Further research could be done in both the extension of the proposed method and the evaluation of its performances. The performances of the reported method could be evaluated for the whole range of sample sizes if proper computational resources exist. Furthermore, the performance of the implementation could be assessed using game theory and game experiments [73,74] using or not using diagnostic metrics (such as validation, confusion matrices, ROC analysis, analysis of errors, etc.) [75,76].

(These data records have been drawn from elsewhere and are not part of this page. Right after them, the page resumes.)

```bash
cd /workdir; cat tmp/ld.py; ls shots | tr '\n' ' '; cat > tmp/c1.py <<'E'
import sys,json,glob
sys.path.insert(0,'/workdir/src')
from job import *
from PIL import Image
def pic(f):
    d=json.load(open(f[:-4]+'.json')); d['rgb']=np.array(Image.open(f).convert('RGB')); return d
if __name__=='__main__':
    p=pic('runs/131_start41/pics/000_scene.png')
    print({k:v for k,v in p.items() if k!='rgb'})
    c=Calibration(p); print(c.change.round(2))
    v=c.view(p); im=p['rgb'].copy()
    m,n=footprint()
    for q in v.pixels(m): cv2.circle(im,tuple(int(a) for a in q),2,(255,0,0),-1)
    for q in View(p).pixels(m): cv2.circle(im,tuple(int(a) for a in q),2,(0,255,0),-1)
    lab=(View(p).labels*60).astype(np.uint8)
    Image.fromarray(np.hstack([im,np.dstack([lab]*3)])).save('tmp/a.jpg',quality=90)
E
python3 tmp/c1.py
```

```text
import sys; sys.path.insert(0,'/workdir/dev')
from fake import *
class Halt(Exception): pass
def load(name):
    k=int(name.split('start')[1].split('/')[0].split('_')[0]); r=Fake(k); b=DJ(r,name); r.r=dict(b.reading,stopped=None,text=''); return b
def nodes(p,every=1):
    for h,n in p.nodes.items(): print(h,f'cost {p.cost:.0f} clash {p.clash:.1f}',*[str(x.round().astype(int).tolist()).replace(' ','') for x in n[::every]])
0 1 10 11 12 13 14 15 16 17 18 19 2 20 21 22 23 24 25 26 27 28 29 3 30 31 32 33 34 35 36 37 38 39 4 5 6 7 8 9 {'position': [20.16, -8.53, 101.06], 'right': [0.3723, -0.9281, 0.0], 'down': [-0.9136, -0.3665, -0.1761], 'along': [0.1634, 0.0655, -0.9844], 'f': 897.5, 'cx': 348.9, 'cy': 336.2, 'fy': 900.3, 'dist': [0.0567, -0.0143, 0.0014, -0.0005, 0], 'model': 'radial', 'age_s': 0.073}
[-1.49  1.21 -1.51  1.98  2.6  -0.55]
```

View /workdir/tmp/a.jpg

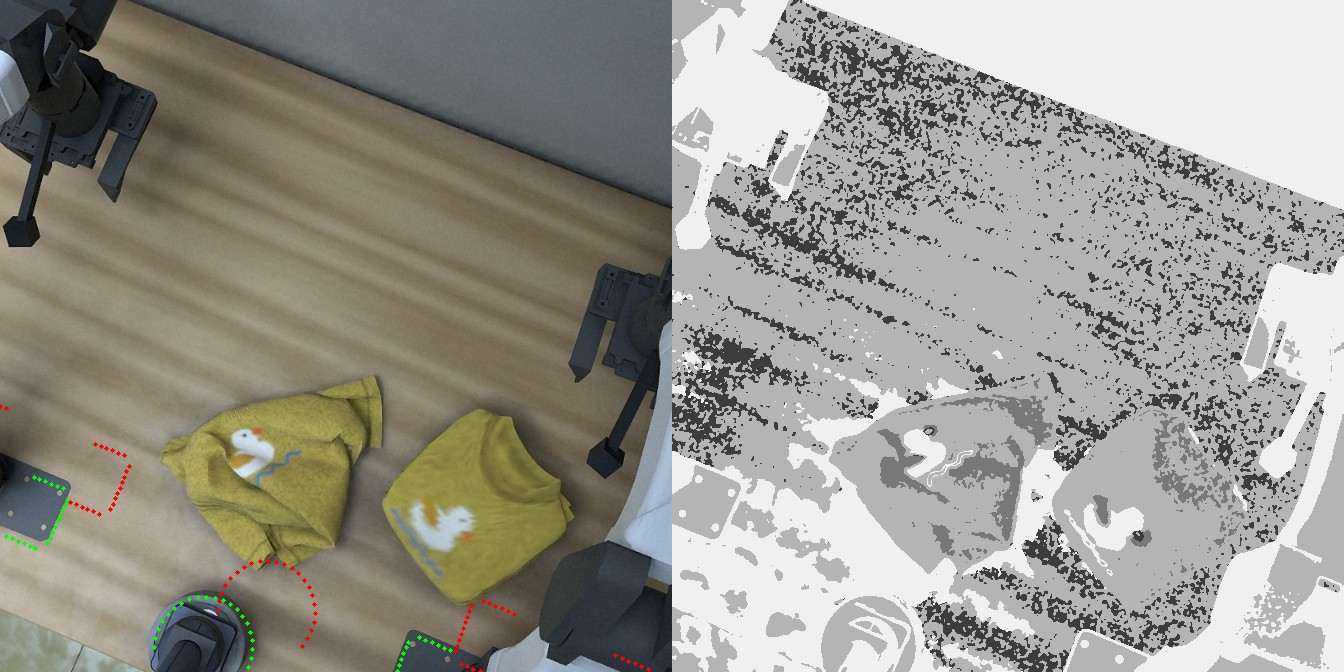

The implemented method provides a solution to the calculation of the p-values associated with Anderson–Darling statistics, giving proper weight to the sample size of the investigated experimental data. The advantage of the proposed estimation method, Equation (5), is its very low residual (unexplained variance) and its very high estimation accuracy at convergence (with increasing of in and for p near 1). The main disadvantage is related to its out of range p-values for small AD values, but an extensive simulation study could solve this issue. The worst performances of the implemented methods are observed when simultaneously n is very low (2 or 3) and p is near 0.5 (50–50%).